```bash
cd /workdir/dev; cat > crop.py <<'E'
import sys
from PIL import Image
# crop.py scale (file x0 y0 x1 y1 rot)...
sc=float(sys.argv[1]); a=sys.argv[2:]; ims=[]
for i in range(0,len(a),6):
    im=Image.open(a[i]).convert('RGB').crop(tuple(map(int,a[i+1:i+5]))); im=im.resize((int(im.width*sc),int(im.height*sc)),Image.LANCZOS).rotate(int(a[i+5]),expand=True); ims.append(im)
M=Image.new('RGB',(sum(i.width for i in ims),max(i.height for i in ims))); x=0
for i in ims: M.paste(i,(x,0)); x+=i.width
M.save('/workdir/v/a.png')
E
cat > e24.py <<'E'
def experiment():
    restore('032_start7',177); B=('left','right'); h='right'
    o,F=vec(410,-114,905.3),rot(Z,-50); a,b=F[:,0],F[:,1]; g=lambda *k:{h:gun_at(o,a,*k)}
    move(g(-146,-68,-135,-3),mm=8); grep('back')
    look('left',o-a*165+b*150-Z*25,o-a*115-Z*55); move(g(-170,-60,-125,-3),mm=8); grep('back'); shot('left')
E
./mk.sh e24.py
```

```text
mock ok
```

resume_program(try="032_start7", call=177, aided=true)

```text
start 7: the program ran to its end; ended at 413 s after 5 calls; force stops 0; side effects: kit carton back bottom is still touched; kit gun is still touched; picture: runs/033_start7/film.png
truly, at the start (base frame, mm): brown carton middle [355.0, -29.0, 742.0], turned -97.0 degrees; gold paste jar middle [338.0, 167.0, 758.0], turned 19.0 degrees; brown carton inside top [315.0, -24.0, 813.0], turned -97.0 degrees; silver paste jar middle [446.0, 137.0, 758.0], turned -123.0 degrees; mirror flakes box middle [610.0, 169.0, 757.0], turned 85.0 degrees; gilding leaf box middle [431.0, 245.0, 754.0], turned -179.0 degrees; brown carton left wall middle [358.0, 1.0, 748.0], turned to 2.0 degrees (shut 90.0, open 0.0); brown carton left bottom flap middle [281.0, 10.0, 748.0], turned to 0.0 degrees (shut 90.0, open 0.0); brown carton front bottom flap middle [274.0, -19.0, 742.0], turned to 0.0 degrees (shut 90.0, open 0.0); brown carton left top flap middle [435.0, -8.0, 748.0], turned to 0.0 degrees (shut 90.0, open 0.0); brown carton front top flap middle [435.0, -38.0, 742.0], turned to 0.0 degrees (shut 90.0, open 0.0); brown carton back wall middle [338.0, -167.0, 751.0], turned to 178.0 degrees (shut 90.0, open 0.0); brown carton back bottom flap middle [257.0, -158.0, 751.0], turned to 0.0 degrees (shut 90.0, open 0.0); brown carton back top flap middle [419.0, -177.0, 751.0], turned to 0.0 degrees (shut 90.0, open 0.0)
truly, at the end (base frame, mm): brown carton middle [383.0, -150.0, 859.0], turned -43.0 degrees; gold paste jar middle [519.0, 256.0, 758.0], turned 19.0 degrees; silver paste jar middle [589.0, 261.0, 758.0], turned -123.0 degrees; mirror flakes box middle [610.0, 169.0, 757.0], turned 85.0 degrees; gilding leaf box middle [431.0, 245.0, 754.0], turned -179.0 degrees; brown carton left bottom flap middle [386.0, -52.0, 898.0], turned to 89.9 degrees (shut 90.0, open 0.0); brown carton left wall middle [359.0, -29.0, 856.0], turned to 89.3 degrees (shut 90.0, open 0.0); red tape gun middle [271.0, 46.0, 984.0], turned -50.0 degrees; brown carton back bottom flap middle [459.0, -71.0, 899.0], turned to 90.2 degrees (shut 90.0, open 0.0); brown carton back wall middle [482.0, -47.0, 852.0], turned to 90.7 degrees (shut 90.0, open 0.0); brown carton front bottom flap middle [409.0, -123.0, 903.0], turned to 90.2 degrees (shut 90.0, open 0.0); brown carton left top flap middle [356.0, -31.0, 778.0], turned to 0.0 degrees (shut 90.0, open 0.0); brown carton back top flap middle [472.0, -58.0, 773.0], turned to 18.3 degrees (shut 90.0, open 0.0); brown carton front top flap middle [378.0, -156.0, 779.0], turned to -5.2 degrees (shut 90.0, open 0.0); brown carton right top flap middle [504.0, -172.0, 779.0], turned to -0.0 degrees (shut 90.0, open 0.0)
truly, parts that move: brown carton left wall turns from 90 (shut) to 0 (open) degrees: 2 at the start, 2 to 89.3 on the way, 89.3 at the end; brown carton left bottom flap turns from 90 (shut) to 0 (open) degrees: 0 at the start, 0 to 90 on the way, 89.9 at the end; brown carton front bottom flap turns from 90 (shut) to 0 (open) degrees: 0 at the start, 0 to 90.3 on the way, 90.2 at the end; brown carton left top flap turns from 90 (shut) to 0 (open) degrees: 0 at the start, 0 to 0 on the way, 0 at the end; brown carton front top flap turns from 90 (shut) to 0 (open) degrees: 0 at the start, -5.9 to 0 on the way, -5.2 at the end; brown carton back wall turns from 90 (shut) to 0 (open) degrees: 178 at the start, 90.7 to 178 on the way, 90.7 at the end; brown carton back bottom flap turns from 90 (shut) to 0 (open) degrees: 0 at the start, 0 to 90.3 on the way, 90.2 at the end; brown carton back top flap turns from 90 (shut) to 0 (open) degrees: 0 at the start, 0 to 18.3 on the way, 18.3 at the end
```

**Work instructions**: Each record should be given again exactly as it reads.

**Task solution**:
```bash
cd /workdir/dev; cat > crop.py <<'E'
import sys
from PIL import Image
# crop.py scale (file x0 y0 x1 y1 rot)...
sc=float(sys.argv[1]); a=sys.argv[2:]; ims=[]
for i in range(0,len(a),6):
    im=Image.open(a[i]).convert('RGB').crop(tuple(map(int,a[i+1:i+5]))); im=im.resize((int(im.width*sc),int(im.height*sc)),Image.LANCZOS).rotate(int(a[i+5]),expand=True); ims.append(im)
M=Image.new('RGB',(sum(i.width for i in ims),max(i.height for i in ims))); x=0
for i in ims: M.paste(i,(x,0)); x+=i.width
M.save('/workdir/v/a.png')
E
cat > e24.py <<'E'
def experiment():
    restore('032_start7',177); B=('left','right'); h='right'
    o,F=vec(410,-114,905.3),rot(Z,-50); a,b=F[:,0],F[:,1]; g=lambda *k:{h:gun_at(o,a,*k)}
    move(g(-146,-68,-135,-3),mm=8); grep('back')
    look('left',o-a*165+b*150-Z*25,o-a*115-Z*55); move(g(-170,-60,-125,-3),mm=8); grep('back'); shot('left')
E
./mk.sh e24.py
```

```text
mock ok
```

resume_program(try="032_start7", call=177, aided=true)

```text
start 7: the program ran to its end; ended at 413 s after 5 calls; force stops 0; side effects: kit carton back bottom is still touched; kit gun is still touched; picture: runs/033_start7/film.png
truly, at the start (base frame, mm): brown carton middle [355.0, -29.0, 742.0], turned -97.0 degrees; gold paste jar middle [338.0, 167.0, 758.0], turned 19.0 degrees; brown carton inside top [315.0, -24.0, 813.0], turned -97.0 degrees; silver paste jar middle [446.0, 137.0, 758.0], turned -123.0 degrees; mirror flakes box middle [610.0, 169.0, 757.0], turned 85.0 degrees; gilding leaf box middle [431.0, 245.0, 754.0], turned -179.0 degrees; brown carton left wall middle [358.0, 1.0, 748.0], turned to 2.0 degrees (shut 90.0, open 0.0); brown carton left bottom flap middle [281.0, 10.0, 748.0], turned to 0.0 degrees (shut 90.0, open 0.0); brown carton front bottom flap middle [274.0, -19.0, 742.0], turned to 0.0 degrees (shut 90.0, open 0.0); brown carton left top flap middle [435.0, -8.0, 748.0], turned to 0.0 degrees (shut 90.0, open 0.0); brown carton front top flap middle [435.0, -38.0, 742.0], turned to 0.0 degrees (shut 90.0, open 0.0); brown carton back wall middle [338.0, -167.0, 751.0], turned to 178.0 degrees (shut 90.0, open 0.0); brown carton back bottom flap middle [257.0, -158.0, 751.0], turned to 0.0 degrees (shut 90.0, open 0.0); brown carton back top flap middle [419.0, -177.0, 751.0], turned to 0.0 degrees (shut 90.0, open 0.0)
truly, at the end (base frame, mm): brown carton middle [383.0, -150.0, 859.0], turned -43.0 degrees; gold paste jar middle [519.0, 256.0, 758.0], turned 19.0 degrees; silver paste jar middle [589.0, 261.0, 758.0], turned -123.0 degrees; mirror flakes box middle [610.0, 169.0, 757.0], turned 85.0 degrees; gilding leaf box middle [431.0, 245.0, 754.0], turned -179.0 degrees; brown carton left bottom flap middle [386.0, -52.0, 898.0], turned to 89.9 degrees (shut 90.0, open 0.0); brown carton left wall middle [359.0, -29.0, 856.0], turned to 89.3 degrees (shut 90.0, open 0.0); red tape gun middle [271.0, 46.0, 984.0], turned -50.0 degrees; brown carton back bottom flap middle [459.0, -71.0, 899.0], turned to 90.2 degrees (shut 90.0, open 0.0); brown carton back wall middle [482.0, -47.0, 852.0], turned to 90.7 degrees (shut 90.0, open 0.0); brown carton front bottom flap middle [409.0, -123.0, 903.0], turned to 90.2 degrees (shut 90.0, open 0.0); brown carton left top flap middle [356.0, -31.0, 778.0], turned to 0.0 degrees (shut 90.0, open 0.0); brown carton back top flap middle [472.0, -58.0, 773.0], turned to 18.3 degrees (shut 90.0, open 0.0); brown carton front top flap middle [378.0, -156.0, 779.0], turned to -5.2 degrees (shut 90.0, open 0.0); brown carton right top flap middle [504.0, -172.0, 779.0], turned to -0.0 degrees (shut 90.0, open 0.0)
truly, parts that move: brown carton left wall turns from 90 (shut) to 0 (open) degrees: 2 at the start, 2 to 89.3 on the way, 89.3 at the end; brown carton left bottom flap turns from 90 (shut) to 0 (open) degrees: 0 at the start, 0 to 90 on the way, 89.9 at the end; brown carton front bottom flap turns from 90 (shut) to 0 (open) degrees: 0 at the start, 0 to 90.3 on the way, 90.2 at the end; brown carton left top flap turns from 90 (shut) to 0 (open) degrees: 0 at the start, 0 to 0 on the way, 0 at the end; brown carton front top flap turns from 90 (shut) to 0 (open) degrees: 0 at the start, -5.9 to 0 on the way, -5.2 at the end; brown carton back wall turns from 90 (shut) to 0 (open) degrees: 178 at the start, 90.7 to 178 on the way, 90.7 at the end; brown carton back bottom flap turns from 90 (shut) to 0 (open) degrees: 0 at the start, 0 to 90.3 on the way, 90.2 at the end; brown carton back top flap turns from 90 (shut) to 0 (open) degrees: 0 at the start, 0 to 18.3 on the way, 18.3 at the end
```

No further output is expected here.